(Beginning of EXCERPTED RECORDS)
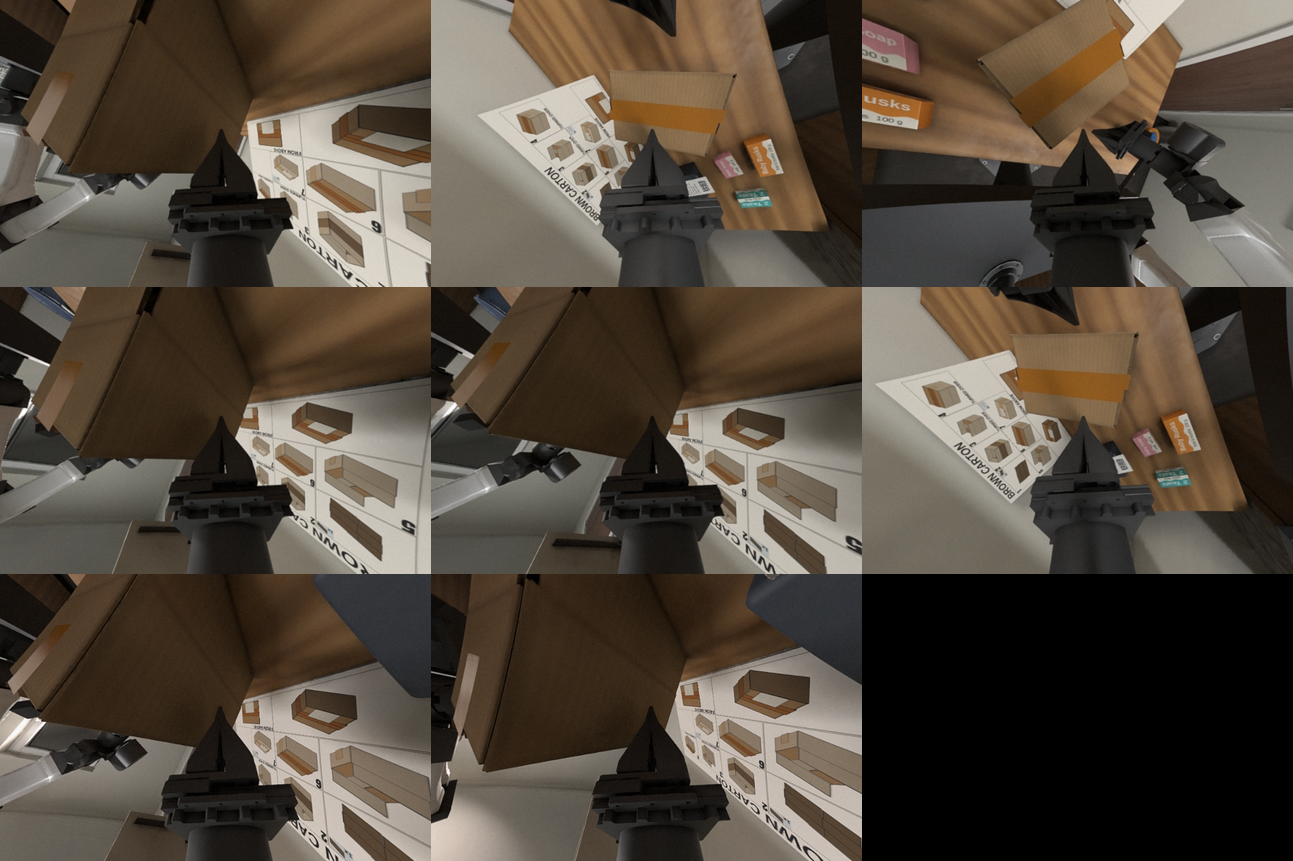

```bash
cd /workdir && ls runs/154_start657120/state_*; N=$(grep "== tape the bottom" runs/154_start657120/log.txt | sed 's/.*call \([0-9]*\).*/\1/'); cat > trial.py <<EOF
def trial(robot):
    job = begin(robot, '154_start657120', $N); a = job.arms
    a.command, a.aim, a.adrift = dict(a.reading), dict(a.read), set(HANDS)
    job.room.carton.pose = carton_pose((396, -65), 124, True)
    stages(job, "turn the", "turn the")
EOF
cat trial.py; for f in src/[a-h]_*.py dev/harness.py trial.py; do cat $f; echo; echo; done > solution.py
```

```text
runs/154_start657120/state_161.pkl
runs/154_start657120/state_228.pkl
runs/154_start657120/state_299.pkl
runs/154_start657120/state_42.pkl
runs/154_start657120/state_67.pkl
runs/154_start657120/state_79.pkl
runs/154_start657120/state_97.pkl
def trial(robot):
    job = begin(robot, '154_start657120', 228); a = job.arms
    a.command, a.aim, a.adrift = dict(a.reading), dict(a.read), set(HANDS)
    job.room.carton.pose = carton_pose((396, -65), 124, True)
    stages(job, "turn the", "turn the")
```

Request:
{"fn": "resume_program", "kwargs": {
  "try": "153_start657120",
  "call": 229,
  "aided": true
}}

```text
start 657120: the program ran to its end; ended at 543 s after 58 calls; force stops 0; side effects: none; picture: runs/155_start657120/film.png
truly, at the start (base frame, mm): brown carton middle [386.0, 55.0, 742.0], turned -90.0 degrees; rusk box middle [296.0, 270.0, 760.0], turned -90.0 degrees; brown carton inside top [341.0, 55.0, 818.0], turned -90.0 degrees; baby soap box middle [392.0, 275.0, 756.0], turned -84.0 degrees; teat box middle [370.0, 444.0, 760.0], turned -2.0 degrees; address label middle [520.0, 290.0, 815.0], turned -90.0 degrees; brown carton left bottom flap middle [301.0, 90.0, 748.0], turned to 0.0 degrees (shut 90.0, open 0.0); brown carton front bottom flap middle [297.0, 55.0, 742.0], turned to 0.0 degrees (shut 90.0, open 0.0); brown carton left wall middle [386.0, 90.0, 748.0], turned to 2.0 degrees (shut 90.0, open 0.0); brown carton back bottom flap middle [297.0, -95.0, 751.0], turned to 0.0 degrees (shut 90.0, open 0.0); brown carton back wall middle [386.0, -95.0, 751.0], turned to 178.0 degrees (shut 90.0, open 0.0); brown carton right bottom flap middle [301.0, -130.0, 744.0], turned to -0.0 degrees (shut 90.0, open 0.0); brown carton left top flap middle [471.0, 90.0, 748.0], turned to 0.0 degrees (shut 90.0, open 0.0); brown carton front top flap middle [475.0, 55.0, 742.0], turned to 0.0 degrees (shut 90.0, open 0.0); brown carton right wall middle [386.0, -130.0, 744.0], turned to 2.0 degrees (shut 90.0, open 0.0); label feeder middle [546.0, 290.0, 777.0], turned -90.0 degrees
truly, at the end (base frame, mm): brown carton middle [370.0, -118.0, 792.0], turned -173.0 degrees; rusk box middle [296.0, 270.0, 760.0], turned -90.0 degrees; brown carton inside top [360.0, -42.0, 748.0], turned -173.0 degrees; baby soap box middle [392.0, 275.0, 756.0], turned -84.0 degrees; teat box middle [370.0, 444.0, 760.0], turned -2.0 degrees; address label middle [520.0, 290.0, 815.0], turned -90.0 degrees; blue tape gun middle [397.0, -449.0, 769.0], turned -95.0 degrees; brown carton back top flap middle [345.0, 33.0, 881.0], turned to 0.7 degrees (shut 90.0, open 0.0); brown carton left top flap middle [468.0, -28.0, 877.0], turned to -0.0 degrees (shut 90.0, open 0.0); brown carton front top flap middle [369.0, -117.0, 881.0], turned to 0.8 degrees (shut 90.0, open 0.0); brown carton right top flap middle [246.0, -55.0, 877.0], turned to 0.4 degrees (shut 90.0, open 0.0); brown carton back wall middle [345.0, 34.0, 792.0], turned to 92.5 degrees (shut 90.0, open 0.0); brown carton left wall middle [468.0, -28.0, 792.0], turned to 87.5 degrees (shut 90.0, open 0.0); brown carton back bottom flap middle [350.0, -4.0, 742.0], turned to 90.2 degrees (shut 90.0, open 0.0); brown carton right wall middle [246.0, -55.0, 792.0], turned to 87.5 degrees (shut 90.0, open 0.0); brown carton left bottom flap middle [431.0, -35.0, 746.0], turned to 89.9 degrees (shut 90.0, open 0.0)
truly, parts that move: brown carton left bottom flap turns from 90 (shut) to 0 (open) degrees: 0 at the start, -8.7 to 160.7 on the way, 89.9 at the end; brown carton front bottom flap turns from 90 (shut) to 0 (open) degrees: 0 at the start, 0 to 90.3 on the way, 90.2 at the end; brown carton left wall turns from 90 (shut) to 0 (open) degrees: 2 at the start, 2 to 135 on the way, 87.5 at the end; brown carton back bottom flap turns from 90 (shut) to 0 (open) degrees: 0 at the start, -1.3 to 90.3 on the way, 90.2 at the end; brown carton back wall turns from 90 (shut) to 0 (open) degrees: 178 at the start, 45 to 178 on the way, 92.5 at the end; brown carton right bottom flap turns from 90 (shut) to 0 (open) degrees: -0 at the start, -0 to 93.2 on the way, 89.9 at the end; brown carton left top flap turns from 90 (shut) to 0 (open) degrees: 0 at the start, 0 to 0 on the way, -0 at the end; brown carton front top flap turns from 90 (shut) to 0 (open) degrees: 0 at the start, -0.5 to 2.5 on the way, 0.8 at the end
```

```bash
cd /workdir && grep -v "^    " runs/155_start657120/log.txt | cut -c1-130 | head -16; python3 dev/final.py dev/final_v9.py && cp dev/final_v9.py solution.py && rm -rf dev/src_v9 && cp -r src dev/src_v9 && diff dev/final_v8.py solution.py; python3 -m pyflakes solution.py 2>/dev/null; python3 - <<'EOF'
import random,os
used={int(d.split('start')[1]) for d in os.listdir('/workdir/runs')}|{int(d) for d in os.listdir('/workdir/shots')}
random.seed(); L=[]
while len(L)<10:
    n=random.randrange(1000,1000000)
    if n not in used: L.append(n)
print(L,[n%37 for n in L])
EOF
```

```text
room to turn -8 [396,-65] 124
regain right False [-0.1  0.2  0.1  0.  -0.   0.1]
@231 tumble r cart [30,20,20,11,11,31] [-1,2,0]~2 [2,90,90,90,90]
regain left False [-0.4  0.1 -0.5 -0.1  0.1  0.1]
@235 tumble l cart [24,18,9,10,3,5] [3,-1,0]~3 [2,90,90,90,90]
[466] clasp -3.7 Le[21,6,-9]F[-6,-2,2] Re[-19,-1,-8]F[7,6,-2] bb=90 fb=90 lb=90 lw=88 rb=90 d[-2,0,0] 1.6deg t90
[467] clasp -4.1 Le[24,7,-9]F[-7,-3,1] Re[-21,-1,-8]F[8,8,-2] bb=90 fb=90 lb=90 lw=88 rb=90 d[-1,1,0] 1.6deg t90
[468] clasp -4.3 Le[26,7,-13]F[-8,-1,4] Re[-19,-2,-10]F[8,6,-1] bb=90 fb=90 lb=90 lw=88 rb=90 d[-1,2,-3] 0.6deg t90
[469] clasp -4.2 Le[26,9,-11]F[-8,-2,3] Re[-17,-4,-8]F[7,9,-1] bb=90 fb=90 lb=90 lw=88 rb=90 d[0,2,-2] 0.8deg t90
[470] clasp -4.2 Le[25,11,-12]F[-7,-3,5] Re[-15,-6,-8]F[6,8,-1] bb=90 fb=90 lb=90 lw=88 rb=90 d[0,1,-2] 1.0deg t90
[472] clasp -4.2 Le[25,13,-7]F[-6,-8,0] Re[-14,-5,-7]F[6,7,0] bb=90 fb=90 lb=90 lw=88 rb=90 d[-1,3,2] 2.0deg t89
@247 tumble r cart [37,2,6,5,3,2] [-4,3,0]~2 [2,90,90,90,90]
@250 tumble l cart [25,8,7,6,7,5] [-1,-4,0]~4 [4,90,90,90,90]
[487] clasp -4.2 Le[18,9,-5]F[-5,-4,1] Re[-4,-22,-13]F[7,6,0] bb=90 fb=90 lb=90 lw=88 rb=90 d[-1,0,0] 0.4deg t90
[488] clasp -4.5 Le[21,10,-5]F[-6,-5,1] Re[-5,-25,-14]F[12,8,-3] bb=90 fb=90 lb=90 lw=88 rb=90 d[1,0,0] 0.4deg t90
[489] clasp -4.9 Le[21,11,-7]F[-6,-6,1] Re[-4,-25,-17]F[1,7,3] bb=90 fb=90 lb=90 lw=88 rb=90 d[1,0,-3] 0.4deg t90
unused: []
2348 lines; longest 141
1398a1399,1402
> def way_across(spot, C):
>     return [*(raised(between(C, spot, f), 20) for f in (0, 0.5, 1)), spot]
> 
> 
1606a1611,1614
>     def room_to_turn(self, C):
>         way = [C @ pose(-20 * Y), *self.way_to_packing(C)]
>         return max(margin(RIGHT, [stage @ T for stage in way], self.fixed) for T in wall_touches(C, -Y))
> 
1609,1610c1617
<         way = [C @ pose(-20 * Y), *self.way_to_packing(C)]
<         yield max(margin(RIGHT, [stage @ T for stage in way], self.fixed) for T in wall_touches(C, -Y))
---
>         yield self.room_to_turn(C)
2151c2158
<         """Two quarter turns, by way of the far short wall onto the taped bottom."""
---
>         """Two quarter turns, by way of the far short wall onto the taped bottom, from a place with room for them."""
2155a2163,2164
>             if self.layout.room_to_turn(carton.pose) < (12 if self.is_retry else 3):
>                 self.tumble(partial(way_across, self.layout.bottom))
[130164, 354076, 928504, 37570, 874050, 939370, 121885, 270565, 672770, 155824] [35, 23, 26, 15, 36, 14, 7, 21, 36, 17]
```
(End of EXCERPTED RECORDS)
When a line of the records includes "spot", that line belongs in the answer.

> def way_across(spot, C):
>     return [*(raised(between(C, spot, f), 20) for f in (0, 0.5, 1)), spot]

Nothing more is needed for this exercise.